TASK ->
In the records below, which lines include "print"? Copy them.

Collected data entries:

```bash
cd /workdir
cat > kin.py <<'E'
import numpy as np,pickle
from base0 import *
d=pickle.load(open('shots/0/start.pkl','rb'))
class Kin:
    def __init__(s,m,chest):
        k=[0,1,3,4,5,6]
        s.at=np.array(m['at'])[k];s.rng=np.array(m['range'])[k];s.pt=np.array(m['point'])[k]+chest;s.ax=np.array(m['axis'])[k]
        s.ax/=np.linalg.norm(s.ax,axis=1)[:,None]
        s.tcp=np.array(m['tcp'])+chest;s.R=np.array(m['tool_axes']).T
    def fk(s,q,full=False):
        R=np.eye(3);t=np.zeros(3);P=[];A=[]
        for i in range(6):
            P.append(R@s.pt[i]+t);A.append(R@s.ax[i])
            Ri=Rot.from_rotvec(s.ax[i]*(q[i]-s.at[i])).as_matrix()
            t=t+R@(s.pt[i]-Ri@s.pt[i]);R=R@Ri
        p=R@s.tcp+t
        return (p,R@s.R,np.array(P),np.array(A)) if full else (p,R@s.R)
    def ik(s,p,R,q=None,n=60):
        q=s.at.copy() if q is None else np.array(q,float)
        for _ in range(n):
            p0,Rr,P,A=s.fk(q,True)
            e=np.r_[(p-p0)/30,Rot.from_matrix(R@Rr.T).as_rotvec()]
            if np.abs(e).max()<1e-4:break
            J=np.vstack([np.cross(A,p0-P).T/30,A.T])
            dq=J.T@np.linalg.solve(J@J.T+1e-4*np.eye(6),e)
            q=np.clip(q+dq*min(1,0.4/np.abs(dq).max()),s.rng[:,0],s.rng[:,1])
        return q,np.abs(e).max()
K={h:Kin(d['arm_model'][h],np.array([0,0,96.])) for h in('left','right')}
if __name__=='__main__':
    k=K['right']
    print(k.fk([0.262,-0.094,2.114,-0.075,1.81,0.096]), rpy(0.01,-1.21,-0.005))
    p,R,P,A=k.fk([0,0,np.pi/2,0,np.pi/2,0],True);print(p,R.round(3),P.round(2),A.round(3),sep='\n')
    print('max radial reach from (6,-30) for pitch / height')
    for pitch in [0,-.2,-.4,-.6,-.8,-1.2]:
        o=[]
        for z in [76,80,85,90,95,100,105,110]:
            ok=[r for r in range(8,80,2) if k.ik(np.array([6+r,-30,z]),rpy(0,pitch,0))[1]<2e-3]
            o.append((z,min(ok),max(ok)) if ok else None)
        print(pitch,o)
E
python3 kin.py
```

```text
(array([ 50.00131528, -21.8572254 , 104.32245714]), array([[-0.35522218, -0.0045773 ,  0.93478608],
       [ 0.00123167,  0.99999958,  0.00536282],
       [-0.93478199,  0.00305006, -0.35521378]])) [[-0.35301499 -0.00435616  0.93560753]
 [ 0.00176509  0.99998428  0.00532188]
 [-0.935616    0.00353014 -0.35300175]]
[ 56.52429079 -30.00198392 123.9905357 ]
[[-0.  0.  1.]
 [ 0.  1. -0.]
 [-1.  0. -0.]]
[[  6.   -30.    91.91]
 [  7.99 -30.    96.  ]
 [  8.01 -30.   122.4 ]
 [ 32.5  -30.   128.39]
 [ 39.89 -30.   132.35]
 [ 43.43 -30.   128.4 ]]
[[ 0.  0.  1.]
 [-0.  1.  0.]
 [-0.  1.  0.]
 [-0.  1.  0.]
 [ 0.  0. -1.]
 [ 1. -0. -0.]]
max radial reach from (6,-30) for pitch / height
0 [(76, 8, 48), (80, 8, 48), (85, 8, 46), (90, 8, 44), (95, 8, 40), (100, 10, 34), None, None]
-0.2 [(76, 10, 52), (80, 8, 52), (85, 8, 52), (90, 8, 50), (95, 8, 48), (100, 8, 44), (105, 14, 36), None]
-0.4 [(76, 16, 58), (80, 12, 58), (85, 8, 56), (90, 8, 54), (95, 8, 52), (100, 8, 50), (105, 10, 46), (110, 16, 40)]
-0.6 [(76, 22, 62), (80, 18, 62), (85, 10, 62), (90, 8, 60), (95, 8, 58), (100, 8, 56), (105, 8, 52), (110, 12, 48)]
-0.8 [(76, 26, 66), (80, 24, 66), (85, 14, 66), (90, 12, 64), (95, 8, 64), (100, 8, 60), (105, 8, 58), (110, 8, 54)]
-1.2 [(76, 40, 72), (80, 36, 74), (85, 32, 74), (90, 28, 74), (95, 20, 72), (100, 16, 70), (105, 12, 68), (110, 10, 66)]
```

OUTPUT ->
    print(k.fk([0.262,-0.094,2.114,-0.075,1.81,0.096]), rpy(0.01,-1.21,-0.005))
    p,R,P,A=k.fk([0,0,np.pi/2,0,np.pi/2,0],True);print(p,R.round(3),P.round(2),A.round(3),sep='\n')
    print('max radial reach from (6,-30) for pitch / height')
        print(pitch,o)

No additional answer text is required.